[erlang-questions] DRY principle and the syntax inconsistency in fun vs. vanilla functions
Richard O'Keefe
ok@REDACTED
Mon May 23 04:23:50 CEST 2011
On 21/05/2011, at 2:11 AM, Michael Turner wrote:
> "It seems to me that Michael Turner's argument is an argument from conservatism.
> Algol, Basic, COBOL, Fortran, PL/I, Simula, XPL, Java, Javascript, PHP, Perl,
> all of these languages write a function name once and only once at the beginning
> of a function."
>
> But which of those allow more than one argument list?
It's not quite clear to me what you mean here, but
add(x)to:(y)giving:(z)and:(w)
is perfectly good Algol 60. Javascript allows things like f(1)(2).
And of course, anyone who knows Fortran knows that a Fortran subprogram
may have multiple entry points, and so multiple formal parameter lists.
If you mean "allow more than one CLAUSE", then the answer is that the languages
that allow more than one clause in a named function repeat the name, just like Erlang.
> I think the indentation style I suggest also makes it more immediately obvious that Erlang features a kind of pattern-directed invocation.
People who are entirely new to Erlang are also entirely new to the idea of pattern directed
invocation, and if they aren't, they are also not new to the idea of repeating the function
name.
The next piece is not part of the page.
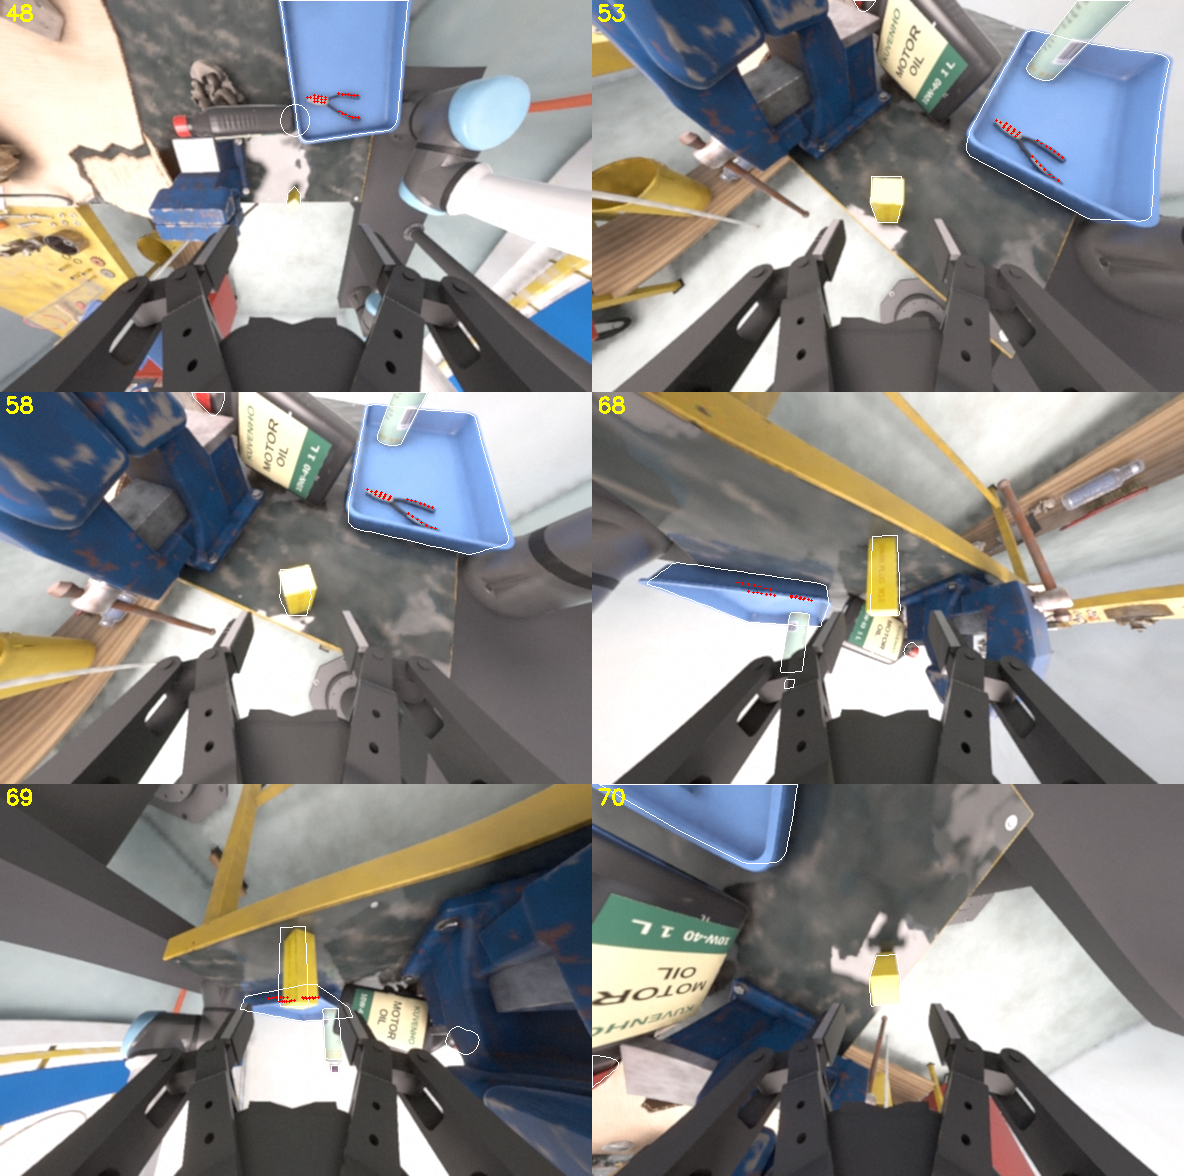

If you are new to pattern directed invocation, your indentation is not going to help
one iota: one left parenthesis or square bracket looks much like another.
I will go this far: the discrepancy between functions and funs *is* a problem.
But it is the *funs* that are the problem, and the remedy is to let them have
names also.
Allowing names in funs is not a case of syntactic strychnine; not even a case
of syntactic sugar. It actually provides new and desired semantics (directly
recursive funs), so it is at least _possible_ that it might repay the cost of
adopting it. As things stand, I must say that I find multiclause funs in the
usual indentation style (that is, in the indentation style you are recommending
for normal functions) quite unreadable.
>
> As for what you claim is more readable, remember: the intuitive is the familiar. Someone who is entirely new to Erlang will perceive things differently.
The people who actually *teach* Erlang to people who have not met us before
tell us that they actually pick it up fairly easily.
> The only way to make the proposition "syntax X is more readable" a scientific one is to test -- on people *new* to Erlang.
Wrong. What a tricky way to load the case in your favour!
The people who are entirely new to the language are the very LAST people you should
study; then you are measuring LEARNABILITY (or more FAMILIARITY), not READABILITY.
The kind of readability that matters is readability to people who have *some*
experience with the language. People who have at least troubled to read an
Erlang book all the way through, and can be bothered to read the Erlang
reference manual once all the way through. By the time you get that far,
you are not "entirely new" any more.
I can tell you this: I went from knowing practically all the classic 60s and 70s
programming languages (including ones you've probably never heard of), including
Lisp, to learning Prolog.
And one thing that never EVER gave me the slightest trouble whatsoever was having
the name of a predicate repeated in each clause.